Покров за покровом распахиваются перед взором моей души, и я почти могу рассмотреть самое сокровенное. Но это чудовищное наслоение лет, устрашающее и гнетущее. Тысячи за тысячами… Сердце бьется неровно, и мне становится опять страшно. Поднимается еще одна завеса, и перед внутренним взором раскрывается новая, бесконечная перспектива, она сходится в исчезающую во мгле точку. Вот и мгла начинает расходиться. Наконец, я увижу сам… уже в памяти начинают воскресать образы: смуглый румянец, восточная грация, удивительные глаза, в которых жили знание Будды и мудрость Христа еще задолго до вести об их пришествии. Как сон во сне, как видения в глубинах других видений, это чувство вновь захватило меня целиком: гибкий силуэт, волшебные звезды восточного небосвода, шепот ветра в гигантских пальмовых листьях, мелодичное журчание, легкий плеск речных волн и шелест тростника, гнущегося над золотистыми отмелями. Тысячи лет назад, в бесконечной дали.

Образ слегка тускнеет, будто собираясь исчезнуть, затем чуть проясняется. О боже, эта жемчужная улыбка, эти веки с тончайшими легкими прожилками! Кто же поможет мне вспомнить, преодолеть безмерную даль, прояснить до конца?.. И вот, хотя мои губы до сих пор как в лихорадке, а руки еще простерты навстречу, все снова меркнет. Сильнее любых слов, глаза ее уже полнятся безбрежной скорбью: она поняла, что ее не узнали - ту, кто прежде затмевала для меня всю остальную вселенную, - и медленно, безнадежно и печально вернулась в свой мглистый вечный покой, в грезы о том дне, когда я должен буду вспомнить ее и она непременно должна будет занять принадлежащее ей по праву месту… Она бросает последний взгляд на меня из глубины комнаты, где, увы, тени уже скрыли ее, победно вырвав из моих объятий и вновь поместив в вековую тьму глубокого сна в Храме Всего, Что Прошло.

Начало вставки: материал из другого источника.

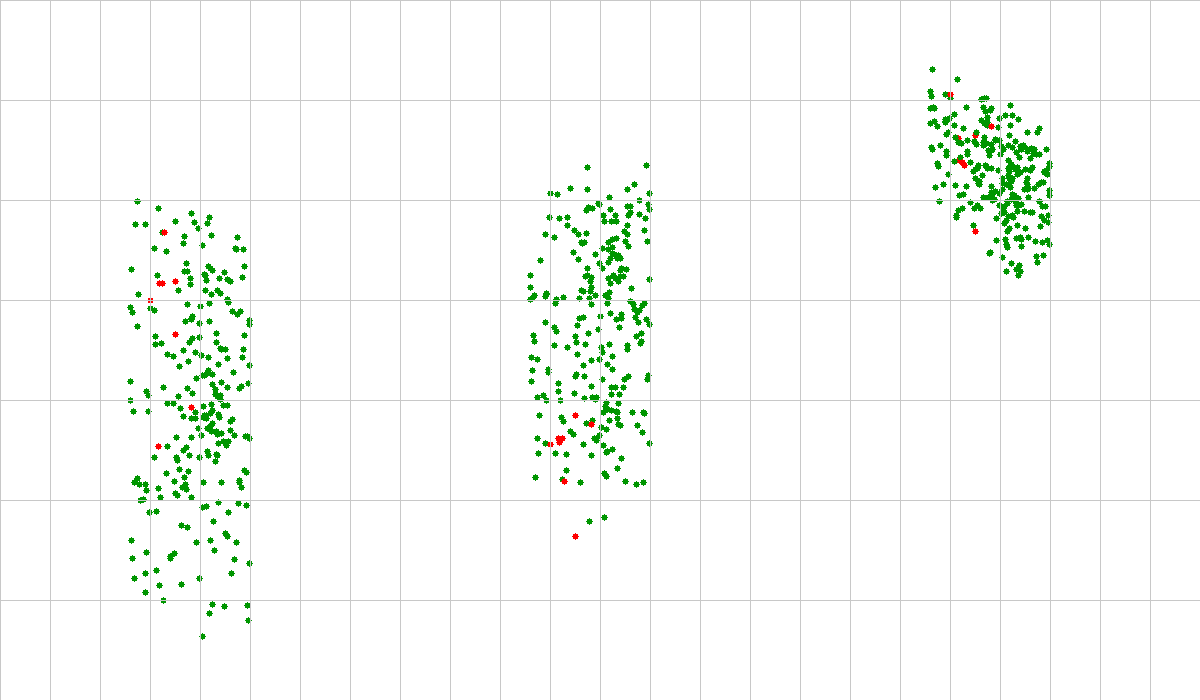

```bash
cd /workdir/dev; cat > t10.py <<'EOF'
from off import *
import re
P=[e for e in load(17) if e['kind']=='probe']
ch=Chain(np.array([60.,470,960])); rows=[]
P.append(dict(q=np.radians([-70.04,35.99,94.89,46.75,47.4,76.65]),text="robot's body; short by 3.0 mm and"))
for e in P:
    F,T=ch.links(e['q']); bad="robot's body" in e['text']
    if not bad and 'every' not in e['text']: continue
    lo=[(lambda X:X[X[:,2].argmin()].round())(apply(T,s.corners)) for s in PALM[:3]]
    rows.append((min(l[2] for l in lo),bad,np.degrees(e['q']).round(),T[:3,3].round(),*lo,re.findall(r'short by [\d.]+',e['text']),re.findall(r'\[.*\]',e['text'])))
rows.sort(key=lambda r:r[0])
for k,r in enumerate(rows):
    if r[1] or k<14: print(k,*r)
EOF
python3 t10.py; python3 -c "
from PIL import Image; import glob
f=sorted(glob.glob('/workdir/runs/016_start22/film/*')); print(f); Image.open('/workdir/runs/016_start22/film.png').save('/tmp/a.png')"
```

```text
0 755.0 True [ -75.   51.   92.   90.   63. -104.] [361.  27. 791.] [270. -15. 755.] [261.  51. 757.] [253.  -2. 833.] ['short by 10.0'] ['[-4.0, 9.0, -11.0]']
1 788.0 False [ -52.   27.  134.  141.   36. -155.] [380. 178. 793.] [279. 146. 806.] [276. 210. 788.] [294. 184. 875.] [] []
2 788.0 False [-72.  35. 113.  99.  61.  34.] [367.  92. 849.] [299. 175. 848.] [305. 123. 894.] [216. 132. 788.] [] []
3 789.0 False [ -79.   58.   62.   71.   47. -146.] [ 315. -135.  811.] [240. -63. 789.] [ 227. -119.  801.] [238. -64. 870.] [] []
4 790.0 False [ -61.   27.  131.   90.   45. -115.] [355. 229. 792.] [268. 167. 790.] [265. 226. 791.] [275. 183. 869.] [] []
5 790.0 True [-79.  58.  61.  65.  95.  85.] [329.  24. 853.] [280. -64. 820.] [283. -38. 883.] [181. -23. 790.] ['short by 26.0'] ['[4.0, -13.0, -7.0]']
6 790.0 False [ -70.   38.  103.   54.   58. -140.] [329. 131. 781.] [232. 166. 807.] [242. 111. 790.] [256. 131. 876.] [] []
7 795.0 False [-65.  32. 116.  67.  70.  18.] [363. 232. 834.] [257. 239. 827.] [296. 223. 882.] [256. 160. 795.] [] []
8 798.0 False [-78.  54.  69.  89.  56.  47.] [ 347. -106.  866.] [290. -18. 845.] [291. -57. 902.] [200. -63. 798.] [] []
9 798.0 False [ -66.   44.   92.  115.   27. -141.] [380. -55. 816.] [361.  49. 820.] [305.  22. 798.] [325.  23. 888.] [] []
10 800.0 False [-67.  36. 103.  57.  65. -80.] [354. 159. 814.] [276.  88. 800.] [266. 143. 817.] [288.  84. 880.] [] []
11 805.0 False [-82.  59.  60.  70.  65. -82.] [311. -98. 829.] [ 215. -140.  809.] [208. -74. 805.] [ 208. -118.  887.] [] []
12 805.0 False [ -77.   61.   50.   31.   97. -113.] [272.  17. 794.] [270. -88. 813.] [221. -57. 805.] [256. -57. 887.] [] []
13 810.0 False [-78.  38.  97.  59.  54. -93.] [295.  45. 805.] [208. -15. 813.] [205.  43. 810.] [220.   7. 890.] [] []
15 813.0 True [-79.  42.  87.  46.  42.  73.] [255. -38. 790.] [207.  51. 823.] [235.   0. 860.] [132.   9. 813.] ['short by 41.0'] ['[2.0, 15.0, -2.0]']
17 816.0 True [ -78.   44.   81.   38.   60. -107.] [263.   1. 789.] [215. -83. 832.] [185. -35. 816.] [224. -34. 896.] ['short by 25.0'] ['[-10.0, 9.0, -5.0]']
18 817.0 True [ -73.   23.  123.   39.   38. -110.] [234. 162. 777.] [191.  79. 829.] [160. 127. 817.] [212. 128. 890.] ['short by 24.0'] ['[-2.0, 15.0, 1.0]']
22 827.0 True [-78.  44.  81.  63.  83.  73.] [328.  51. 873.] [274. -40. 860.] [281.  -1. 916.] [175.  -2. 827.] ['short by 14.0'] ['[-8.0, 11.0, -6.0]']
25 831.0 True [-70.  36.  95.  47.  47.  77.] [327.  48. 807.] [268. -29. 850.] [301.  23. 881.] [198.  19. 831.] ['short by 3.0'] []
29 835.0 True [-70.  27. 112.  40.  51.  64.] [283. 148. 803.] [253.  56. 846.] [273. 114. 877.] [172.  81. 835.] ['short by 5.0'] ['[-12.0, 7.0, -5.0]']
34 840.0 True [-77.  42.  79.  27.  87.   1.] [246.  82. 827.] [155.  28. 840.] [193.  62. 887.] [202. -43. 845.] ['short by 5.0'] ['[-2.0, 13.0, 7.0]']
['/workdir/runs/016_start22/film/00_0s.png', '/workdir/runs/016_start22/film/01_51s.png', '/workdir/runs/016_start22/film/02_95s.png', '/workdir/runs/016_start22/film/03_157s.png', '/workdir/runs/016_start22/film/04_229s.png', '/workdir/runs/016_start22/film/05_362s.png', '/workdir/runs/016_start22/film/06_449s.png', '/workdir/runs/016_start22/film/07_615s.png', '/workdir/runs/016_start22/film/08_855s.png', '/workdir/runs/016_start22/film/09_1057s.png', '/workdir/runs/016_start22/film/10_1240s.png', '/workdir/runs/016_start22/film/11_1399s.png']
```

Еще дрожа и с явственным ощущением при каждом вздохе странного и волнующего аромата и неуспокоенного волнения в сердце, я повернулся и пошел за моей Грезой вверх по широкой лестнице, ведущей в другую часть Храма. Когда мы поднялись на следующую галерею, я услышал завывание ветра над крышей. Его песнь стала проникать в меня, пока я не почувствовал себя одним большим и трепетным сердцем - страдающим, судорожно напрягающимся, бешено пульсирующим, вот-вот готовым разорваться; и все лишь от ветра, завывавшего над Храмом Минувшего.

- Запомни, - шептала Греза, отвечая на мое бессловесное изумление, - ты сейчас слышишь сразу все голоса и песни, звучавшие бесконечные века в несчетных ушах. Ветер принес их из невыразимого далека; и в этой простой, тревожной песне, совершенной в своей страшной монотонности, он вбирает в себя память обо всех радостях и печалях, усилиях и борениях твоего предыдущего существования. Этот ветер, как и море, обращается к твоей самой глубинной памяти, вот почему он поет столь невыразимо печально. Он несет песнь всего незавершившегося, прерванного, незаконченного, неутоленного.